Oggi dovevo lavorare solo la mattina, e ora mi sto annoiando.

I miei genitori sono entrati almeno due volte ciascuno, dicendo che al posto di stare qua a far niente potrei fare i compiti.
Inutile dire che ho riso tutte le volte.

Decido di scrivere a Carly, dato che ora che ci penso è un po' di tempo che non ci vediamo.
A quanto pare sono stata troppo presa dalla famiglia Reid.

Decido di fare una video chiamata, ma vedo che non risponde, e dopo circa trenta secondi rimetto giù.
Riprovo più volte, ma non risponde mai.

Che strano, Carly vive attaccata al cellulare.

Poi guardo l'ora, e mi rendo conto che è pieno pomeriggio e siamo in estate.

Carly starà di sicuro dormendo.

Mi guardo in giro, alla ricerca di qualcosa da fare, e la mia vista di sofferma sul computer.

Se questo non è l'universo che mi sta dicendo di stare a casa...

Mi siedo davanti alla scrivania, accendo il computer e aspetto che si apri la pagina di google, dopodiché scrivo il solito sito streaming che uso e vedo che non si apre.
Provo a cercare altri siti, ma succede sempre la stessa cosa.
Provo a cercare in internet se si sa il perché di tutto questo, e scopro che molti siti streaming sono stati chiusi perché illegali.

A quanto pare l'universo ha cambiato idea.
Adesso mi sta dicendo di uscire e avere una vita sociale.

Digito tutti i nomi dei siti streaming che conosco, ma manco uno si apre.

Inizio a disperarmi, pensando a quante serie tv non avevo ancora finito, come per esempio Pretty Little Liars, di cui non so chi sia "-A".

Valuto la possibilità di farmi un account Netflix, ma poi mi ricordo che sono troppo povera anche solo per l'account gratis.

Spengo il computer e inizio a girare sulla sedia, spingendo con i piedi, e mi metto in attesa di un'illuminazione divina che mi dica cosa fare.
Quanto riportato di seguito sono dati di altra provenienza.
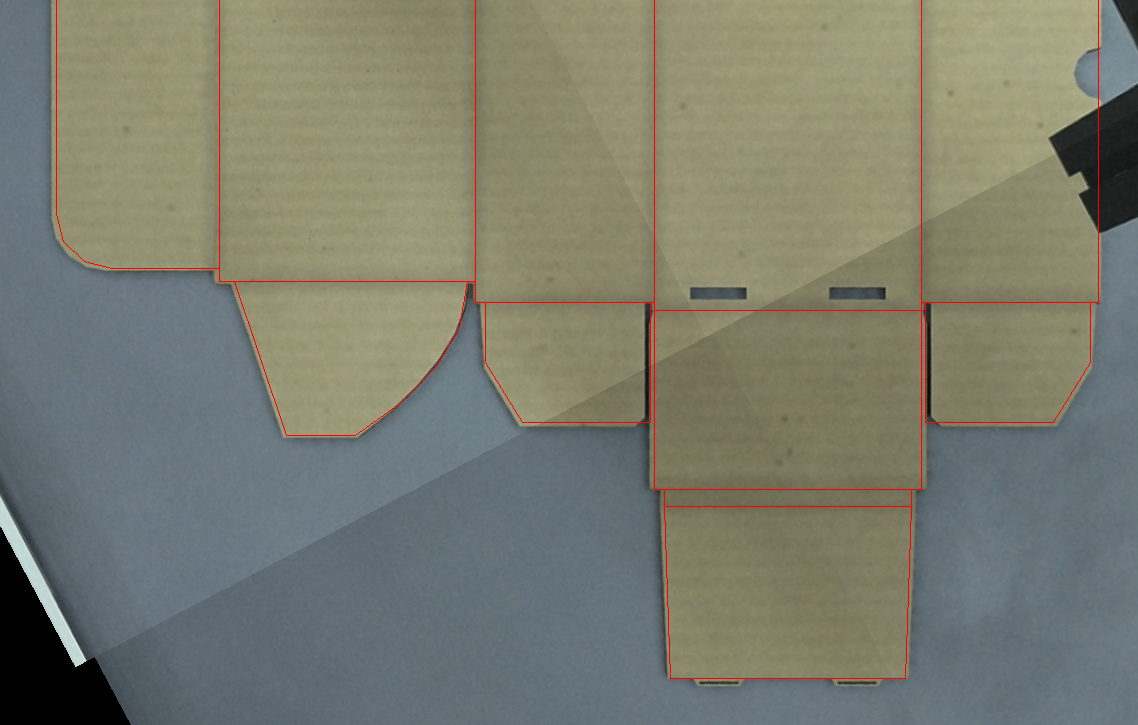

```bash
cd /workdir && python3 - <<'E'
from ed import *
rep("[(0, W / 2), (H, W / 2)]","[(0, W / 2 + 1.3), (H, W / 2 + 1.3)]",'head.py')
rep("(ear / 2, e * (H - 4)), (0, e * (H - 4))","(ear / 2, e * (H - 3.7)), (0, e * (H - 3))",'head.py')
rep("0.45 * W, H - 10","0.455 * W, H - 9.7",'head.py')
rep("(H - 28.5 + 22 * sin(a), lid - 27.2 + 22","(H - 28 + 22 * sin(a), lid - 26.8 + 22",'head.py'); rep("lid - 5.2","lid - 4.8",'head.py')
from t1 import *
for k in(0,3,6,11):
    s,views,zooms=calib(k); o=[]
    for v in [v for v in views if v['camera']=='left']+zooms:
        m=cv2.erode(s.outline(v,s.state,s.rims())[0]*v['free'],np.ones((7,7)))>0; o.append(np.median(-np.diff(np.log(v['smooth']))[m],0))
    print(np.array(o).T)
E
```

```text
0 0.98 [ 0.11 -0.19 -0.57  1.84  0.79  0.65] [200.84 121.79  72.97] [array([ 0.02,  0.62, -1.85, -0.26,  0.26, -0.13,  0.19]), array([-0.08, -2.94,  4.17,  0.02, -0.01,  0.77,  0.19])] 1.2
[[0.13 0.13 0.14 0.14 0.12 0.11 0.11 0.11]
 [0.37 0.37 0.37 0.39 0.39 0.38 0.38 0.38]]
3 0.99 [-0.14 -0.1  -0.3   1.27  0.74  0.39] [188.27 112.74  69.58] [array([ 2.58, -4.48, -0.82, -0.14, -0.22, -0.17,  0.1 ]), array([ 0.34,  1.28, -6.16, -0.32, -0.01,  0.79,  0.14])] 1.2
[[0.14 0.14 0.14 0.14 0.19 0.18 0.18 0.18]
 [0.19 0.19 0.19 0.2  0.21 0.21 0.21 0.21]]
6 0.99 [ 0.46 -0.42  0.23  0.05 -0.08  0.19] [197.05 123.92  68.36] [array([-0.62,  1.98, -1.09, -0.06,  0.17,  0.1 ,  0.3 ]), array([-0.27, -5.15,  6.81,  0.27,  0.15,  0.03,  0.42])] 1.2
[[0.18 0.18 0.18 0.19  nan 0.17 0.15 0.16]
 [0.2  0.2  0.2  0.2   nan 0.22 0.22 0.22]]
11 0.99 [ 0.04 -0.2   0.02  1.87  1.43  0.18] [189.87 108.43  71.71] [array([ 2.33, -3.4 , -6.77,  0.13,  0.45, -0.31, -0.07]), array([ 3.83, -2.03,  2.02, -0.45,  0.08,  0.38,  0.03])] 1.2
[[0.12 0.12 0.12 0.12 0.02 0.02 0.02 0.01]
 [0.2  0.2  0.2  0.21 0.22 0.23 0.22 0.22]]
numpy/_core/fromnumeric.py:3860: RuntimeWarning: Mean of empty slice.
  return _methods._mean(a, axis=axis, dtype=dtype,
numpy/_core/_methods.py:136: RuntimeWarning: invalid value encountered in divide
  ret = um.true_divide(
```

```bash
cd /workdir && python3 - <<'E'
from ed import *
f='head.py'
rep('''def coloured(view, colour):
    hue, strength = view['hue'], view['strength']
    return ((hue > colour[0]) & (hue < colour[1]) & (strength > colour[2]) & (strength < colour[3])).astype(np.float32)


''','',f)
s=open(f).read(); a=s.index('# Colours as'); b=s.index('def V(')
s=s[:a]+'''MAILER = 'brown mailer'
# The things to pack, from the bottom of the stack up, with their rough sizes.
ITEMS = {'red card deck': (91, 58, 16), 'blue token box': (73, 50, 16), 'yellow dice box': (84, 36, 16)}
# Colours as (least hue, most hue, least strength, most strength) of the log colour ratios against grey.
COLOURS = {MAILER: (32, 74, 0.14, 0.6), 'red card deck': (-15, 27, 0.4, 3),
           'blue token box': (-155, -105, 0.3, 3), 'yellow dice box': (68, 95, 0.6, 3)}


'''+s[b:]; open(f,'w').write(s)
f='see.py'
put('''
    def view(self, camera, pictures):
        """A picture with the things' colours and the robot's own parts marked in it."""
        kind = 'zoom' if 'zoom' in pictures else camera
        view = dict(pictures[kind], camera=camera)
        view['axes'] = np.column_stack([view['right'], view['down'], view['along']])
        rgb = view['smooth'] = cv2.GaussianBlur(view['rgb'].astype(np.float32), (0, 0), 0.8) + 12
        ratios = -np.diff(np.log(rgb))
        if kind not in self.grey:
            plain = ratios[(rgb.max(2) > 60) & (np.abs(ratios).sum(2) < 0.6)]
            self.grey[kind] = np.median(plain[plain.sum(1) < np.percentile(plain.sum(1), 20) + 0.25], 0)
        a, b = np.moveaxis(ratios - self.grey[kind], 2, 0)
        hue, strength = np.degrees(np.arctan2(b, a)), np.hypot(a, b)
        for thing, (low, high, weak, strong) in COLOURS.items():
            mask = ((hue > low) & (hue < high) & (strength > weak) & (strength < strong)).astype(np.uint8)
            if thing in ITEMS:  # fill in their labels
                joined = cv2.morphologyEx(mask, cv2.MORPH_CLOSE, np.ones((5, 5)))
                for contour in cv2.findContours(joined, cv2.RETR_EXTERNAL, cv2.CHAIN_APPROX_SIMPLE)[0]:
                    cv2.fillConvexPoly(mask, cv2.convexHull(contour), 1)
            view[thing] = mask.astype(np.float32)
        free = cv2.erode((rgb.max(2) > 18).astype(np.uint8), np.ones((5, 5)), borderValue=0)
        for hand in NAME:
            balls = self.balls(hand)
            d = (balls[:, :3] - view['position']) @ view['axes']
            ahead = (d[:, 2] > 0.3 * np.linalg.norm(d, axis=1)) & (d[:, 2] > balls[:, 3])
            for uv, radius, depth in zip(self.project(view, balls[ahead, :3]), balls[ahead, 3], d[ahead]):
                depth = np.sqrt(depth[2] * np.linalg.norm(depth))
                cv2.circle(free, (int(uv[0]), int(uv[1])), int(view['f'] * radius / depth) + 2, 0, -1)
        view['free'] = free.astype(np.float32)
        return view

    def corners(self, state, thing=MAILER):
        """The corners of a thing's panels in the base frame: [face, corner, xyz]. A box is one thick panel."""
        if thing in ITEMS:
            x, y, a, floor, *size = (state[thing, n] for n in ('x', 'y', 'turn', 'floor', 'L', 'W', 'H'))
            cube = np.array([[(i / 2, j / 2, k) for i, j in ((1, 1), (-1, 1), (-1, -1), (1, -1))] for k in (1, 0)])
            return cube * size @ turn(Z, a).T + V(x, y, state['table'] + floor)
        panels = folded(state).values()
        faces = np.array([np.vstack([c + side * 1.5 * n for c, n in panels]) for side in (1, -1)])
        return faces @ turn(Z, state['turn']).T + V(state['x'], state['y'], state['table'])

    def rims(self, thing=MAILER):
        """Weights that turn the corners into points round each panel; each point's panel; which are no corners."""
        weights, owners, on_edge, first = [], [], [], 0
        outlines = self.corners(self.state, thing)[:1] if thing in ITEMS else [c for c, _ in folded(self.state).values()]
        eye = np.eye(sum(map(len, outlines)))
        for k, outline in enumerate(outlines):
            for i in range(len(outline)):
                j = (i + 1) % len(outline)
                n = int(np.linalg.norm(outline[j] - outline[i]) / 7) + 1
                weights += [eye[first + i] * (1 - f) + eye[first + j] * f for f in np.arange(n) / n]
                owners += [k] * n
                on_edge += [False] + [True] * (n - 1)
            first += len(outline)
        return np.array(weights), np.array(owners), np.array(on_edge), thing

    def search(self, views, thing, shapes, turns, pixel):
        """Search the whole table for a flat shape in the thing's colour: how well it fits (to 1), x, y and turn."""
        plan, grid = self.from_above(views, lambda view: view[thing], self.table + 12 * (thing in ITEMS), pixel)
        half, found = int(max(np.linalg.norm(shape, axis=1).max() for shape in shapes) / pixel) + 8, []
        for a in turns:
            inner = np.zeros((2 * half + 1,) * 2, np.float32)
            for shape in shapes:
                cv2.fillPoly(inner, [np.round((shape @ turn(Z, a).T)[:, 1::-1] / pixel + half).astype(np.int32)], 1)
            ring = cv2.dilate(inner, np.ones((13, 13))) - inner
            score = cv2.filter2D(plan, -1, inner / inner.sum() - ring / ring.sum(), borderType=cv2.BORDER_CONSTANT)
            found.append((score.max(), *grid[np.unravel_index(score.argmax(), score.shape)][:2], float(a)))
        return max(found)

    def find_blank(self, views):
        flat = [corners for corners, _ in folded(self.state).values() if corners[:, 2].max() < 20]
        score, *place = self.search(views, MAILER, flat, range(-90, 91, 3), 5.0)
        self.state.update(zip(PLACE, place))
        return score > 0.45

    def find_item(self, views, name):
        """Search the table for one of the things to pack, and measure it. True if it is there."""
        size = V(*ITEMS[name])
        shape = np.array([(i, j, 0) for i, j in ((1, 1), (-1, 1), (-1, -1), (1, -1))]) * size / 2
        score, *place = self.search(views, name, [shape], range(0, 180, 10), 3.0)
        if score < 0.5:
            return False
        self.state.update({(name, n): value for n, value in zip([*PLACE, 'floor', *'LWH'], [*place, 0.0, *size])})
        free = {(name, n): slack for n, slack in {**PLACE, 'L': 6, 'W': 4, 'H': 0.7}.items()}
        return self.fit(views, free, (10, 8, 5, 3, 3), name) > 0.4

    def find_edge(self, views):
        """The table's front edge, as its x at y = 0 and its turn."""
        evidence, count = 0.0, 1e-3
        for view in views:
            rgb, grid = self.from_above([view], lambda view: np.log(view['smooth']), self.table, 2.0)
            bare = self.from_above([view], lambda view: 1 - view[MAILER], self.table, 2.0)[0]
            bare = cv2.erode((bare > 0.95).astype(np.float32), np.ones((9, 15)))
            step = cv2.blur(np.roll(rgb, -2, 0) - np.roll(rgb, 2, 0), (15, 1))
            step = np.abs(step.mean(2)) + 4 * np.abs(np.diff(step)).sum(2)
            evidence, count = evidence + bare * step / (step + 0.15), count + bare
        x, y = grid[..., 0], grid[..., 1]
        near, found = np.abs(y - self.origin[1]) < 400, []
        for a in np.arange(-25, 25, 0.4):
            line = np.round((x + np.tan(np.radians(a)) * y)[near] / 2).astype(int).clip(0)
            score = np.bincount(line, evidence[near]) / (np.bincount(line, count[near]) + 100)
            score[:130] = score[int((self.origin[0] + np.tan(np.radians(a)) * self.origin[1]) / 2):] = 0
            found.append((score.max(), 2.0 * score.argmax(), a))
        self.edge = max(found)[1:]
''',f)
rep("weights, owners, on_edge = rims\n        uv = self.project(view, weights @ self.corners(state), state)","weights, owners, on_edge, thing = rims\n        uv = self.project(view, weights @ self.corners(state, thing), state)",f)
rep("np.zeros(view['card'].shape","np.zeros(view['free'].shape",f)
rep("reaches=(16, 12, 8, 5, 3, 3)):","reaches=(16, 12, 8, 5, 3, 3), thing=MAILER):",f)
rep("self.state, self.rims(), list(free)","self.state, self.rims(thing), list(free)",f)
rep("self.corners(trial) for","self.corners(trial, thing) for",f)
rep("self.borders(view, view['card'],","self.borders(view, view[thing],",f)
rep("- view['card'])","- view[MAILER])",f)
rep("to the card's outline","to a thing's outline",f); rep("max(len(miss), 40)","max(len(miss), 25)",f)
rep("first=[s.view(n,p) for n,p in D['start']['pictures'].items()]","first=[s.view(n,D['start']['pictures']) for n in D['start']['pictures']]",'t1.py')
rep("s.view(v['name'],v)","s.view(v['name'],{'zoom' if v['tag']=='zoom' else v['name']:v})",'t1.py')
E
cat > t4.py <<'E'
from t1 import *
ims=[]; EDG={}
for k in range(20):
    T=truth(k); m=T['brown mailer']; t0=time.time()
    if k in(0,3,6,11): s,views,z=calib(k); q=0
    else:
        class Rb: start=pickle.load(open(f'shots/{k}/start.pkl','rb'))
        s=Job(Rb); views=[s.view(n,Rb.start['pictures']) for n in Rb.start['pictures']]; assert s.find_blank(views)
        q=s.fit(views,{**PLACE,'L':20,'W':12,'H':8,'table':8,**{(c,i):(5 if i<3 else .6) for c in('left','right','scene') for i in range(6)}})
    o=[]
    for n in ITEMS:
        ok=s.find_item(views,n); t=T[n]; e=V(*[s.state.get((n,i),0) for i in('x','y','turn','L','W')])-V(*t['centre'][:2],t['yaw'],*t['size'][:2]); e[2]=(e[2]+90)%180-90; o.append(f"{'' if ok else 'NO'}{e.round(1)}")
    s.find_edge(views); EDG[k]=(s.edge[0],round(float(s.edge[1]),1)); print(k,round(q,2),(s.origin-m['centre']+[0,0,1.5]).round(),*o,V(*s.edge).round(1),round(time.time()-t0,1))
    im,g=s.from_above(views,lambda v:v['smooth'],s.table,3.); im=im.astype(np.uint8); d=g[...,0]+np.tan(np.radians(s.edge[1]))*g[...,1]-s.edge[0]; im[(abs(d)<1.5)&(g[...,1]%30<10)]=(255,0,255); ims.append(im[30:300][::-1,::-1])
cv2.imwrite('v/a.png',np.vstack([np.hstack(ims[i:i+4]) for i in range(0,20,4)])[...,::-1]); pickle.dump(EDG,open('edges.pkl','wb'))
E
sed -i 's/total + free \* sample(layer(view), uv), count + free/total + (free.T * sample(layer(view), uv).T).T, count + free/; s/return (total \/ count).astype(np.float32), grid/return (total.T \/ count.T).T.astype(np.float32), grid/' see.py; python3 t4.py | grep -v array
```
La sedia rallenta e fisso i miei piedi fino a quando non si ferma definitivamente, e quando rialzo lo sguardo vedo la mia libreria.

Mi alzo in piedi e mi dirigo verso di essa, e osservo i libri che devo ancora leggere.

Mi viene in mente la filastrocca che si usa quando si è bambini per decidere qualcosa, e così faccio lo stesso.

«Ambarabà ciccì coccò, quanta sfiga che io c'ho!» inizio a dire, spostando il dito tra un libro e l'altro.
Poi mi fermo e rifletto sulle parole che ho appena detto.
«Sono abbastanza sicura che non fosse così l'inizio della filastrocca...» mormoro.

Chiudo gli occhi e tocco i libri a caso, fino a quando non fermo la mano.
Apro gli occhi e guardo il libro che leggerò, ovvero Lontano da te di Jennifer L. Armentrout.

Mi sdraio sul letto e inizio a leggere, e devo ammettere che già il primo capitolo mi ha completamente conquistato.

Sento delle urla che provengono dal piano di sotto, ma non presto attenzione alle parole e a chi le dice, troppi immersa nella lettura del libro, e sussulto quando sento aprire la porta di camera mia.
Smetto di leggere e alzo lo sguardo, pronta ad incenerire chiunque abbia disturbato il mio momento di lettura.

Vedo che si tratta di mia madre, che è a dir poco infuriata, e aspetto che mi dica qualcosa.

Mia madre inizia a camminare avanti e indietro per la camera. «Ma non hai sentito che ti chiamavo?» sbraita.

Ah, ecco chi urlava a squarcia gola prima.
Pensavo che stessero uccidendo qualcuno.

«No, stavo facendo altro» ammetto.

Mia mamma mi guarda stralunata. «E cosa stavi facendo di così importante da non sentire le mie urla?»

«Leggevo» ribatto, alzando il libro che ho in mano, come prova di quello che ho appena detto.

A questo punto mia madre scoppia a ridere, con tanto di mani premute sulla pancia e lacrime agli occhi.

Incrocio le braccia al petto e inarco un sopracciglio, aspettando che lei smetta.

«Brianna, cosa ti avevo detto a proposito di una figlia che si droga?»

Alzo gli occhi al cielo. «Che è meglio avere una figlia che fa l'assassina» cantileno.

«Comunque», riprende lei, «mi serve una mano in cucina. Stasera ho invitato Julie e Paul a cena e ovviamente i figli. Dammi una mano a cucinare.»

Non mi lascia il tempo di ribattere che  ritorna in cucina.

Sospiro, cerco qualcosa da usare come segna libro, anche perché piegare gli angoli delle pagine per me è un sacrilegio, e scendo in cucina.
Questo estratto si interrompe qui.